What are European Schools?
The European Schools are official educational establishments controlled jointly by the governments of the Member States of the European Union. In all these countries they are legally regarded as public institutions.
The mission of the European Schools is to provide a multilingual and multicultural education for nursery, primary and secondary level pupils.
There are currently fourteen Type I European Schools: Brussels I (Uccle), Brussels II (Woluwé), Brussels III (Ixelles), Brussels IV (Laeken), Mol, Frankfurt am Main, Karlsruhe, Munich, Varese, Luxembourg European School & European School Luxembourg II (Mamer), Bergen, Alicante and Culham in seven countries (Belgium, Germany, Italy, Luxembourg, Netherlands, Spain and the United Kingdom) with a total of approximately 22,500 pupils.

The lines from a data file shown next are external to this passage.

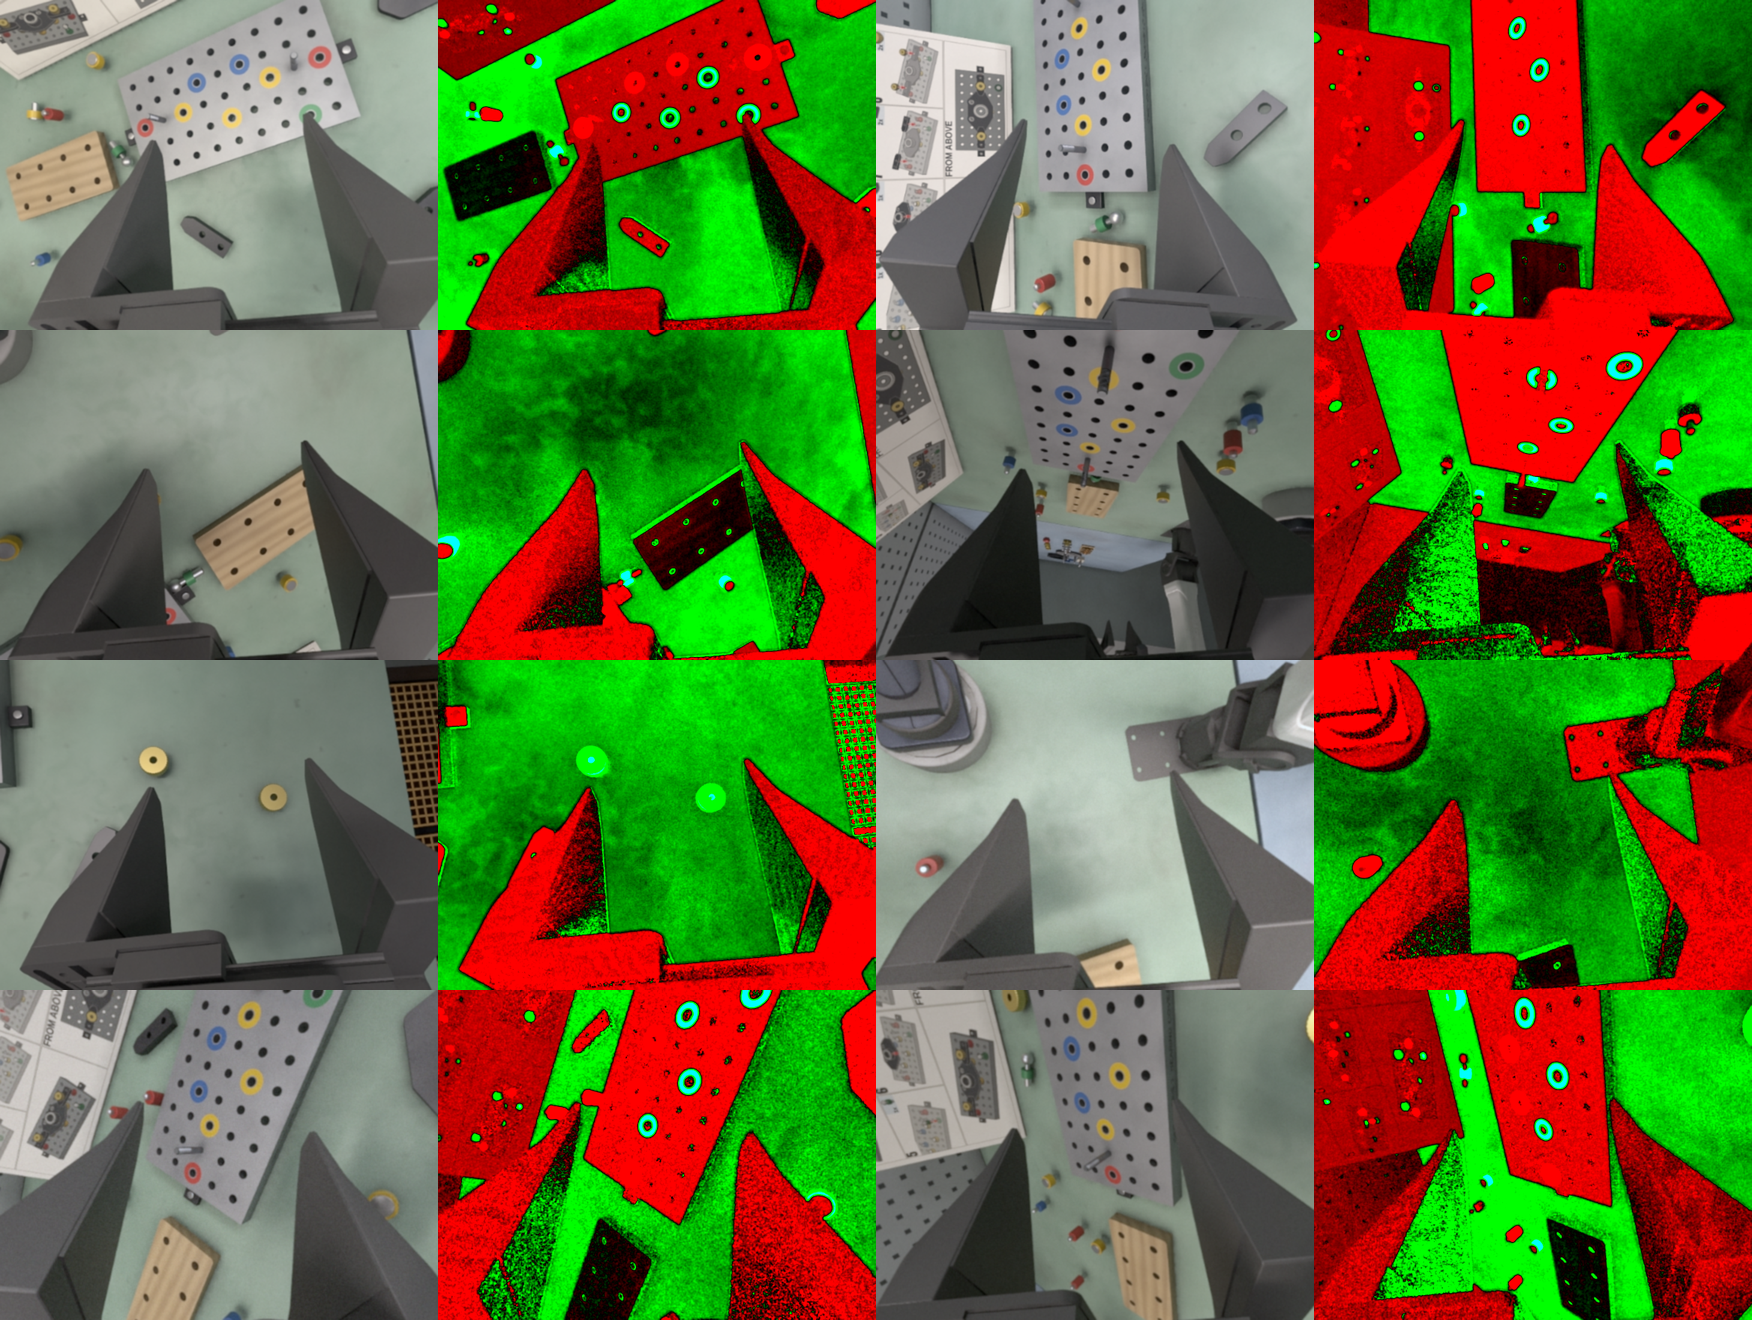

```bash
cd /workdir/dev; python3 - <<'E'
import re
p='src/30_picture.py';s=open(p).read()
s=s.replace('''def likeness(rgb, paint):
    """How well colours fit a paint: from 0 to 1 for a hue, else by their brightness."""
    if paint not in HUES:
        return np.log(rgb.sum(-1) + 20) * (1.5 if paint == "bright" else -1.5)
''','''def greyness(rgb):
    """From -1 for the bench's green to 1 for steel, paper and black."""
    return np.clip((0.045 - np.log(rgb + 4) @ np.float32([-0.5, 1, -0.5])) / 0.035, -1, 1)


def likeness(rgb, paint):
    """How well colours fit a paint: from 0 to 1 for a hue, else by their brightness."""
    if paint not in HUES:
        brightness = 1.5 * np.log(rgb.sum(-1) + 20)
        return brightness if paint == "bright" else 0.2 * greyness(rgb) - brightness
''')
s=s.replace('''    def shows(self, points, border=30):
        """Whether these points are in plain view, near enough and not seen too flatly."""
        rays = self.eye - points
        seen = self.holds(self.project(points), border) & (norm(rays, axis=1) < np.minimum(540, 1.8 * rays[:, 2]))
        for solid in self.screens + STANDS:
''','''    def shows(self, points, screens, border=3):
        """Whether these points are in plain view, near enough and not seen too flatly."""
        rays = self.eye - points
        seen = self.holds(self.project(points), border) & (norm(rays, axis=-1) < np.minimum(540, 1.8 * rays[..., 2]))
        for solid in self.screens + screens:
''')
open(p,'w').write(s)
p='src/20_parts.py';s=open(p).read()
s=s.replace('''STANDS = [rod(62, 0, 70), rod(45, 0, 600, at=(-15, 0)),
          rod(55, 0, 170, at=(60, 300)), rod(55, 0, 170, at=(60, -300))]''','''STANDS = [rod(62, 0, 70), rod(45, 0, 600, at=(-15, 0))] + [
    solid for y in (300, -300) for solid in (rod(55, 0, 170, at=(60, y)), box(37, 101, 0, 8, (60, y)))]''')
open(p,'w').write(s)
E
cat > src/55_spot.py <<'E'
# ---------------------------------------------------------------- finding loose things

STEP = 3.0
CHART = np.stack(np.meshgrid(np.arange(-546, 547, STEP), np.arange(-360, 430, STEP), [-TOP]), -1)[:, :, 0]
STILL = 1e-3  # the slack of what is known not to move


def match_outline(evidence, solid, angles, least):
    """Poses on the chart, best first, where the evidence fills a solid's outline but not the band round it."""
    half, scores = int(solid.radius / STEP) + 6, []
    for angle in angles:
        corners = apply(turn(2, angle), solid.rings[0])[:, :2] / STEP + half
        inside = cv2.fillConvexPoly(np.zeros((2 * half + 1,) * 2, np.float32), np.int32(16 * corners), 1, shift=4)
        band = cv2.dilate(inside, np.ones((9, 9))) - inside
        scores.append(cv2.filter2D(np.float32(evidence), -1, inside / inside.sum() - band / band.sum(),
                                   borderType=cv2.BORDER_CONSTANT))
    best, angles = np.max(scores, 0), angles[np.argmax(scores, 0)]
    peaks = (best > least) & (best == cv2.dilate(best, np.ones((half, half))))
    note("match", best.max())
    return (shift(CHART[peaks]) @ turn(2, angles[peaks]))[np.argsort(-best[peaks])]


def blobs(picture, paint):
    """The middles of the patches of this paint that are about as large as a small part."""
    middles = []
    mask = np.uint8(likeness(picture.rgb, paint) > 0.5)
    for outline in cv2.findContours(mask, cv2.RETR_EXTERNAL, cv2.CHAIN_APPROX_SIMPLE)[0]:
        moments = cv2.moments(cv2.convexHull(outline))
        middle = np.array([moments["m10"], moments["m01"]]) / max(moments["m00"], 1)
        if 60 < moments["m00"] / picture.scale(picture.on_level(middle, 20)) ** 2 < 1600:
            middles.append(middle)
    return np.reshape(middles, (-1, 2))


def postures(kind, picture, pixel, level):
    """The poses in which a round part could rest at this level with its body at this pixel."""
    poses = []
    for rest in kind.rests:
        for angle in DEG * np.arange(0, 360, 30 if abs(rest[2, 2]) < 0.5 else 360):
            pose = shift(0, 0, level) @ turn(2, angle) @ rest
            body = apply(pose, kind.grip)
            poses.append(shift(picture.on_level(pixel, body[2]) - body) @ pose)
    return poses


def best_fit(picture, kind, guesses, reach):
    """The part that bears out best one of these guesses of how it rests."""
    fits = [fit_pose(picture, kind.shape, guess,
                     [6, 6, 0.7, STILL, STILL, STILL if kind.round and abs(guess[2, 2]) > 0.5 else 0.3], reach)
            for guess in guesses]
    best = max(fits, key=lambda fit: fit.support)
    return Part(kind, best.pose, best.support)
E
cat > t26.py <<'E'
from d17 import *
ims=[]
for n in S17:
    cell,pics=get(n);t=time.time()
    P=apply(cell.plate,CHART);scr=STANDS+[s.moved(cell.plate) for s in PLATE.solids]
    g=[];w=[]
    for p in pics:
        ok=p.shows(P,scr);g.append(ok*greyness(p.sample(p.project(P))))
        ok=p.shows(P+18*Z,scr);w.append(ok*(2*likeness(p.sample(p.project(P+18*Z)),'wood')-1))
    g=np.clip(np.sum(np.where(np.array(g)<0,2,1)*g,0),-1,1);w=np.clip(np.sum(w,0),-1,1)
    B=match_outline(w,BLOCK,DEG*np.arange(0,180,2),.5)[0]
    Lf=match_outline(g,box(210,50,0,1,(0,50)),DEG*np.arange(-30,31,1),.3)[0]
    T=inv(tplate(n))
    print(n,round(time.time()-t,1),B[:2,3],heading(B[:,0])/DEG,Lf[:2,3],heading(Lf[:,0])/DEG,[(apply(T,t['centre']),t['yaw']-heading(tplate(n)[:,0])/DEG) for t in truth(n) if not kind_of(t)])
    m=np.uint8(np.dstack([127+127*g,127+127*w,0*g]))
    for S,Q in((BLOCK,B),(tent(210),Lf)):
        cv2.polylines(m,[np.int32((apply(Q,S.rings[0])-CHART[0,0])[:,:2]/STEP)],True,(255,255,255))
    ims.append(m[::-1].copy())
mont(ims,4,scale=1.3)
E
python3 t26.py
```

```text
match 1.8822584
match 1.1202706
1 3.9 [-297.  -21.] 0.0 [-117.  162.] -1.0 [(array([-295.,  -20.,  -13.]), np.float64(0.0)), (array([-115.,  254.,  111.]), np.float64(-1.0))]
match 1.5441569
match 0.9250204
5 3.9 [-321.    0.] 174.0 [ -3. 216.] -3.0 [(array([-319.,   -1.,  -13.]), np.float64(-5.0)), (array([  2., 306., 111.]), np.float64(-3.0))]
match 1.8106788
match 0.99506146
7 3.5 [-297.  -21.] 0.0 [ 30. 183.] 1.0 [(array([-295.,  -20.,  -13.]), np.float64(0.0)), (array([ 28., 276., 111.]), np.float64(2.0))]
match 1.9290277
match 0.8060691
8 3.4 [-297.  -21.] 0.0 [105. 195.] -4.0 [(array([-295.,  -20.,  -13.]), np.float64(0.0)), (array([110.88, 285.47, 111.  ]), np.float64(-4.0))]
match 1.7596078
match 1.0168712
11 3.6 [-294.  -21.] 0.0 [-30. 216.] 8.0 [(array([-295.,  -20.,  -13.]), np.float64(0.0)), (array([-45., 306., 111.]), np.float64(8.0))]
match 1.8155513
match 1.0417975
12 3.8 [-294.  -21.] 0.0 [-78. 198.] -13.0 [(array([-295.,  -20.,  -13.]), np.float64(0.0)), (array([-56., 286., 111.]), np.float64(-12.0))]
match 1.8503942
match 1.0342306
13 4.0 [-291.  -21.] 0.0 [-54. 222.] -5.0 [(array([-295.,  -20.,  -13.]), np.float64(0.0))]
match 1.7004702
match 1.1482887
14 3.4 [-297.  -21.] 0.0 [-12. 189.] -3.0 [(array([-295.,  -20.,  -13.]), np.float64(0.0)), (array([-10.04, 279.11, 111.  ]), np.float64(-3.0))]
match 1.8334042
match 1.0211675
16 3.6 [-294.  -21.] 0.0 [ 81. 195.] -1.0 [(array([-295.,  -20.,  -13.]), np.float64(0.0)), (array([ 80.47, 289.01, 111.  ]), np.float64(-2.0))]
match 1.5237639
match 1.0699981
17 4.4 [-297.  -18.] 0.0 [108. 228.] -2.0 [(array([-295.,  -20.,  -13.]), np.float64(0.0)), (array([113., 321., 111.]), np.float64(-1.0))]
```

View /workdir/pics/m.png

There are also seven Type II European Schools: European Schooling Helsinki, Ecole européenne de Strasbourg, Ecole internationale Provence Alpes Côte d’Azur à Manosque, School of European Education Heraklion, Centre for European Schooling Dunshaughlin, Scuola per l'Europa, and Europese School Den Haag Rijnlands Lyceum in six countries (Finland, France, Greece, Ireland, Italy and the Netherlands).
There is currently one Type III European School: Europäische Schule RheinMain GmbH – Bad Vilbel (Germany).
The History of the European Schools
The European Schools began in October 1953 in Luxembourg, on the initiative of officials of the European Coal and Steel Community, with the support of the Community’s institutions and the Luxembourg Government. This experiment in education, side by side, of children of different mother tongues and nationalities quickly took shape as the six different governments and Ministries of Education co-operated in matters of curricula, appointment of teachers, inspection and recognition of levels attained.
In April 1957, the signing of the Protocol made the Luxembourg School the first official European School. The first European Baccalaureate was held there in July 1959 and the qualification was recognised as fulfilling basic entrance requirements by all the universities of the member states.
The success of this educational experiment encouraged the European Economic Community and Euratom to press for the establishment of other European Schools at their various centres.